Recently I came home to find a note from my apartment management company warning people that dumping trash outside of the dumpster is prohibited. Furthermore, anyone caught doing so would be fined and continued infractions could lead to the offender being asked to vacate their unit. ALL CAPS and red text were used in abundance to indicate the intensity of the message.
On its face this makes perfect sense. You should absolutely not place garbage outside of the dumpster. Without question. It’s unsanitary and attracts rodents of varying sizes and ilks. However, the complex has 20+ units, several with multiple residents but only ONE dumpster and ONE trash day. In other words, residents aren’t equipped with sufficient resources to achieve the desired outcomes. This immediately made me think of – you guessed it – performance management.
We can talk all day about how the traditional performance management system/process is broken. Too often I’ve seen managers hold their direct reports accountable for outcomes they haven’t provided them with sufficient resources to accomplish. The needed resources could be in the form of money, time, training, assistance or equipment. Missing resources can even be the criteria upon which the individual will be evaluated.
“You seem to be having a problem doing your job. You failed to meet the standards I never explained to you or reach the goals we never discussed.”
“I know you told me multiple times what you needed to accomplish these goals and I never provided it, but that doesn’t explain why it wasn’t done.”
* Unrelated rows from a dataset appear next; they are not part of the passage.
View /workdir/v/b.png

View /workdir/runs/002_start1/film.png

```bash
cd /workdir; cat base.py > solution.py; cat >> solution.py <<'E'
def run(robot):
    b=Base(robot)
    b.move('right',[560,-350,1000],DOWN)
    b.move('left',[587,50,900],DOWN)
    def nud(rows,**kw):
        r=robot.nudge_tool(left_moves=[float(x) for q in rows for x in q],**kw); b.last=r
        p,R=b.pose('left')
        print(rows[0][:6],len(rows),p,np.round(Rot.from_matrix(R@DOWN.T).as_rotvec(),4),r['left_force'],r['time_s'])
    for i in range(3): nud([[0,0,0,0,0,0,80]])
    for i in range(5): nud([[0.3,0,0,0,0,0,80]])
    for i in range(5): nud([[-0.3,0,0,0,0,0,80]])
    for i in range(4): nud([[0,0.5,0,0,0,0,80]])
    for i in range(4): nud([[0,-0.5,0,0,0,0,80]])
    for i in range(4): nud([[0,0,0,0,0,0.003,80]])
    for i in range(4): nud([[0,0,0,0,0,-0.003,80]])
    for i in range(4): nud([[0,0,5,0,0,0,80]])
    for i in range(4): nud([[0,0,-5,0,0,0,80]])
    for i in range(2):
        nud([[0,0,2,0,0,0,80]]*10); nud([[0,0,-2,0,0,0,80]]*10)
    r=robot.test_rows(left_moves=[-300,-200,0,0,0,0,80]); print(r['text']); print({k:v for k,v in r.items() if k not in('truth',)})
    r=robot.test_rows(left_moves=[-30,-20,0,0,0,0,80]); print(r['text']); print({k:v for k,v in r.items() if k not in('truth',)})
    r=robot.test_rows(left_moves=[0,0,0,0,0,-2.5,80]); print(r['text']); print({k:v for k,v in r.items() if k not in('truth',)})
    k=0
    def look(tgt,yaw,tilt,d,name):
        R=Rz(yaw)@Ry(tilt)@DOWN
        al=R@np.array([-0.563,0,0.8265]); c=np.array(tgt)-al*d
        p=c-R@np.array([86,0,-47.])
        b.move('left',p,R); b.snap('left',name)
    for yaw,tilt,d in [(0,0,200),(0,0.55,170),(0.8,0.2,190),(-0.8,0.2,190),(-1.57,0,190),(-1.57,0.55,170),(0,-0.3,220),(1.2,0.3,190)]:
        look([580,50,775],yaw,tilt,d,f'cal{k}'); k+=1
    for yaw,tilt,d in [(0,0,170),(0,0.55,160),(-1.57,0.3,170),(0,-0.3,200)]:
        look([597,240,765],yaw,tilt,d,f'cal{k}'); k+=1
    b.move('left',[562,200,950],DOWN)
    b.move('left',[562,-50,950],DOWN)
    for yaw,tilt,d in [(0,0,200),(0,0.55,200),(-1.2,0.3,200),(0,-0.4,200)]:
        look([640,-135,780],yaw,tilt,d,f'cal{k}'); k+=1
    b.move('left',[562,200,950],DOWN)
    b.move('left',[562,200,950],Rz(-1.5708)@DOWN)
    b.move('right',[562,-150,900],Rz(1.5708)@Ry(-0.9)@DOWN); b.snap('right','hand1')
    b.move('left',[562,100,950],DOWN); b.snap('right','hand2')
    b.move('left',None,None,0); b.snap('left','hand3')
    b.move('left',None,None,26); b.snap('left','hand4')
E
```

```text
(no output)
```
We have to do better. Performance management doesn’t just take place once a year when you do the formal evaluation. Or even twice a year. It is an ongoing process of communication, feedback and coaching. It is understanding what your direct reports need in order to be successful in their roles and providing them with the necessary resources. It is encouraging their professional development and utilizing their strengths. Too often managers think ‘performance management’ is a static function based on using a particular tool. Every interaction you have with your team falls under performance management. Listen to your people. Help them help you, themselves and your organization be successful. Set clear and realistic expectations and provide the necessary training and resources for them to be accomplished.
Don’t be like my apartment complex. You know you don’t want garbage (poor performance) strewn around the place. So do what you need to do to keep it from happening. Don’t wait until it becomes a problem.